Donata’s body and the sheets were covered in blood, as were the surgeon’s hands and arms. The surgeon looked exhausted. But instead of covering Donata with a sheet, turning to tell me she’d died in the process, he squeezed out a large sponge from the basin and began mopping off her skin. Then he threaded a wicked-looking needle and plunged it through her flesh.
The midwife had turned away, using another sponge to wash off the babe, which she quickly wrapped in a blanket. She’d nearly disappeared out the door to Donata’s dressing room when I caught her.
She turned back to me, the bundle in her arms crying its fury. The midwife’s eyes were round with fear, which lanced coldness through my heart.
“Her ladyship came through fine,” she said in a shaking voice. “She’s powerfully strong, like all her mother’s family.

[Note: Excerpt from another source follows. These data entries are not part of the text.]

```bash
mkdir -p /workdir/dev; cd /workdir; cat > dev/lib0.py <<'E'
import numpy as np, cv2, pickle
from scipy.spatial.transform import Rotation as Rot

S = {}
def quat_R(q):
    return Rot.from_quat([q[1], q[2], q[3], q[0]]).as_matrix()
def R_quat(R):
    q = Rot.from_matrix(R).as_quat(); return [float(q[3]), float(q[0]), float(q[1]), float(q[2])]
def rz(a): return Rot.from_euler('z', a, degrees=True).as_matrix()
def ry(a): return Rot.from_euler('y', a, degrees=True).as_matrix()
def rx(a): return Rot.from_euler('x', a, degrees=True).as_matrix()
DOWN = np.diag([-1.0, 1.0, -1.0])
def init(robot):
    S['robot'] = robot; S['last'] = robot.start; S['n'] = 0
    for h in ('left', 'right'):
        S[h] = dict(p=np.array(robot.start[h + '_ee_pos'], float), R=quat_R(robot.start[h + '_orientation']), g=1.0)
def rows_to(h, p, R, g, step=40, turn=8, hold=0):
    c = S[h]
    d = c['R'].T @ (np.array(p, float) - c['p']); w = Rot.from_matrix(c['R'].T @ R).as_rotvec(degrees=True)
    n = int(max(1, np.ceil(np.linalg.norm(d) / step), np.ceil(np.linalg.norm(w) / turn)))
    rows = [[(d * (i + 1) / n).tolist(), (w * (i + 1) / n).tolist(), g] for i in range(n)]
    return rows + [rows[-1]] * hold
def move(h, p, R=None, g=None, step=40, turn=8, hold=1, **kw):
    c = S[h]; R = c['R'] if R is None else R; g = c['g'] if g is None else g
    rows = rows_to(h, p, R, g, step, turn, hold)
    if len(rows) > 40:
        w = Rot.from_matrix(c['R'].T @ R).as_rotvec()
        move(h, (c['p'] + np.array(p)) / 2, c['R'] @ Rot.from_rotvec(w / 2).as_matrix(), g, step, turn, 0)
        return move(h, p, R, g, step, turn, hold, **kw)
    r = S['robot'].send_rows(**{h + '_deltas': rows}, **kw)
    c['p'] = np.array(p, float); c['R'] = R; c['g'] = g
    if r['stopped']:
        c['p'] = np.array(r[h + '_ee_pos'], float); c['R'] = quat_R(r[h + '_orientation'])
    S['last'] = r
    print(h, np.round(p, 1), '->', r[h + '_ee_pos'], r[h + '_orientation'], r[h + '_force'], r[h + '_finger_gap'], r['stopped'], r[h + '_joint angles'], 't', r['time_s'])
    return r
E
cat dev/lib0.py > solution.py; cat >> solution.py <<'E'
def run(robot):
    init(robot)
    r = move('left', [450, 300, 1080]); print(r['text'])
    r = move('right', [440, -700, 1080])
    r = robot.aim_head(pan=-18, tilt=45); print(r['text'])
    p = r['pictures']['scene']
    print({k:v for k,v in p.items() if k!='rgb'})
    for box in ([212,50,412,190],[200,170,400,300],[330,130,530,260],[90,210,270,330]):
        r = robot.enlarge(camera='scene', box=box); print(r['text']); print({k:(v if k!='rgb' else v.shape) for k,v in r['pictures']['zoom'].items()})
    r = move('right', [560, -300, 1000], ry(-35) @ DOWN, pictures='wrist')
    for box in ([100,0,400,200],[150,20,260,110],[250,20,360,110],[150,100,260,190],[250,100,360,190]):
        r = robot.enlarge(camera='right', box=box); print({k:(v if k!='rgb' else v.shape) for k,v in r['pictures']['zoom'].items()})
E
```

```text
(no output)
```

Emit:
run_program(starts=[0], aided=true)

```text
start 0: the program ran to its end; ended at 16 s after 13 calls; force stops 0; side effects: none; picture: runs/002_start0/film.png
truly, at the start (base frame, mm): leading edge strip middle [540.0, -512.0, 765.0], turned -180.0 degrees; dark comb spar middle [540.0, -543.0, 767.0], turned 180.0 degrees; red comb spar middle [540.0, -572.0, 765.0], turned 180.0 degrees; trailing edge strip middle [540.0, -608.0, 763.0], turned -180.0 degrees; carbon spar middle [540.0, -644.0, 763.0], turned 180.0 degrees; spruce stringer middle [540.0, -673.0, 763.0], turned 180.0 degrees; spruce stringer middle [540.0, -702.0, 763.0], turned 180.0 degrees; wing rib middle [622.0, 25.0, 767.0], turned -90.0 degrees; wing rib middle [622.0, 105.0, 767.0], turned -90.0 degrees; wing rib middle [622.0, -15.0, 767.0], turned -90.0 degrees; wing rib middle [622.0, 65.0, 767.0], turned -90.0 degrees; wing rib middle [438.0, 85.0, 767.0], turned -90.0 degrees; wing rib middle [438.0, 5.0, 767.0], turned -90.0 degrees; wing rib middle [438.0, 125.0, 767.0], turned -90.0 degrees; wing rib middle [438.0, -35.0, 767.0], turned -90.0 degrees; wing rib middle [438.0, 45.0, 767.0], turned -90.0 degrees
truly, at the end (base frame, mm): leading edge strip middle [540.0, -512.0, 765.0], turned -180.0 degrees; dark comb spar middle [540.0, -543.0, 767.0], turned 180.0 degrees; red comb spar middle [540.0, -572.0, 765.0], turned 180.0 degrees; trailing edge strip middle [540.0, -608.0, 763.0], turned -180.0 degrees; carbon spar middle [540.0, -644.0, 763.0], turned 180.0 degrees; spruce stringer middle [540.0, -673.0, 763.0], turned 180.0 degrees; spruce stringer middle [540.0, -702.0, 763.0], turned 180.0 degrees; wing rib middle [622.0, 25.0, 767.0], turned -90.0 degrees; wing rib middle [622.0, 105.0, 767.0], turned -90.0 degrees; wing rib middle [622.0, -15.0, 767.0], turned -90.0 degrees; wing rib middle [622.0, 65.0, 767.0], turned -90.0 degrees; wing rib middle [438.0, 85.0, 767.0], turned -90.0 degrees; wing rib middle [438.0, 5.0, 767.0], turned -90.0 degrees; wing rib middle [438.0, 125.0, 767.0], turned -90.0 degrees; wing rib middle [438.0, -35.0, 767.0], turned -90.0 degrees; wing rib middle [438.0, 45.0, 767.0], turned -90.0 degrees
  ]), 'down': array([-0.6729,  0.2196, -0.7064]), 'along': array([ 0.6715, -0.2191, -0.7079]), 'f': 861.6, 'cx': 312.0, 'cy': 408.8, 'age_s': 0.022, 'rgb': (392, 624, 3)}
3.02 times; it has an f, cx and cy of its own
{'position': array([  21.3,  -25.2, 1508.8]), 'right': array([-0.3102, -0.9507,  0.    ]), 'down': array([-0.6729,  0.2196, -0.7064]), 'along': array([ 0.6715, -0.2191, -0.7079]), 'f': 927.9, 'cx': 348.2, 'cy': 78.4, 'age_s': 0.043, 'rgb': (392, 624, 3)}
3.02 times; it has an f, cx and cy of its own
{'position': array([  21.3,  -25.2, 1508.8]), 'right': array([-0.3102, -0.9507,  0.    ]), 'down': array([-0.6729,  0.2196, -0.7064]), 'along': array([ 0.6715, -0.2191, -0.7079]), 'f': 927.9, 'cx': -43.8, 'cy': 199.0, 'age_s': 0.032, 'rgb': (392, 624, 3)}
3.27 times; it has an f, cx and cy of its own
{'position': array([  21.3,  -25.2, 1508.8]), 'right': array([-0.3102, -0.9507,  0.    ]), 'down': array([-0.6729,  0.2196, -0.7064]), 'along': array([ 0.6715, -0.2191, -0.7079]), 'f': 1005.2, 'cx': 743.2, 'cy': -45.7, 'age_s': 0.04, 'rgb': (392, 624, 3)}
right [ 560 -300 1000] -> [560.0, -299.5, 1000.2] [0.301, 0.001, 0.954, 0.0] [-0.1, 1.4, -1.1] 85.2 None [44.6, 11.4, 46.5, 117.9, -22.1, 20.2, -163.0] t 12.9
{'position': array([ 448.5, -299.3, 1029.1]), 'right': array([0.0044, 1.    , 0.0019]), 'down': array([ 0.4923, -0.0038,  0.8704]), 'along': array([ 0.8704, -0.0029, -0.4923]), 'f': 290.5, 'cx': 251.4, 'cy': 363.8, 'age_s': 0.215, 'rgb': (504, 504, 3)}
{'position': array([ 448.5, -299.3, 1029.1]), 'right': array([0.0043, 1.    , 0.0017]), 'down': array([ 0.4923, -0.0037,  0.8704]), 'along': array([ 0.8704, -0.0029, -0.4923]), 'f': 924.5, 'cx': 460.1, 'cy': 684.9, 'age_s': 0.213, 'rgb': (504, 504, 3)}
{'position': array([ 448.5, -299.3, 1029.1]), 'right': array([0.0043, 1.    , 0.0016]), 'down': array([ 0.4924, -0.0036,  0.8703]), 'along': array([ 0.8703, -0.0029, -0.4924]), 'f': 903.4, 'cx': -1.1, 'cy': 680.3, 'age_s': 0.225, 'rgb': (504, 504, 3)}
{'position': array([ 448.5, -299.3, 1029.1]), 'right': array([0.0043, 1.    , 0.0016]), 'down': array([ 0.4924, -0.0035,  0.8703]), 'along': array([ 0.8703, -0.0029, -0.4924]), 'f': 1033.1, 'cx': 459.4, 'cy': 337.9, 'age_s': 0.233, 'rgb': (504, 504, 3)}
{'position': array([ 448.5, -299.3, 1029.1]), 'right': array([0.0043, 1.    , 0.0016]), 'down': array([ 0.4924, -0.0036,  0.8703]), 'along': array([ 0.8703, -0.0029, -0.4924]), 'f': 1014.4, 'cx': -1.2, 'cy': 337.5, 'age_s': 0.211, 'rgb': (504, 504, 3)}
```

This one needs a wet nurse.”
She was about to swing away, but I caught her arm. “For God’s sake, woman,” I said. “Let me see my child.”
The midwife’s look was full of trepidation, but she peeled back the blanket. I saw a face scrunched in rage, eyes closed, a pink mouth opened in a deafening roar. Tiny arms moved, tiny fingers clenching desperately at nothing.
My heart must have stopped beating, because suddenly I was gasping for breath. I reached out and touched the hand, and the fingers closed around mine in a startlingly firm grip.
“He’s a Lacey all right,” I said, the pride bursting from me before I could dampen it.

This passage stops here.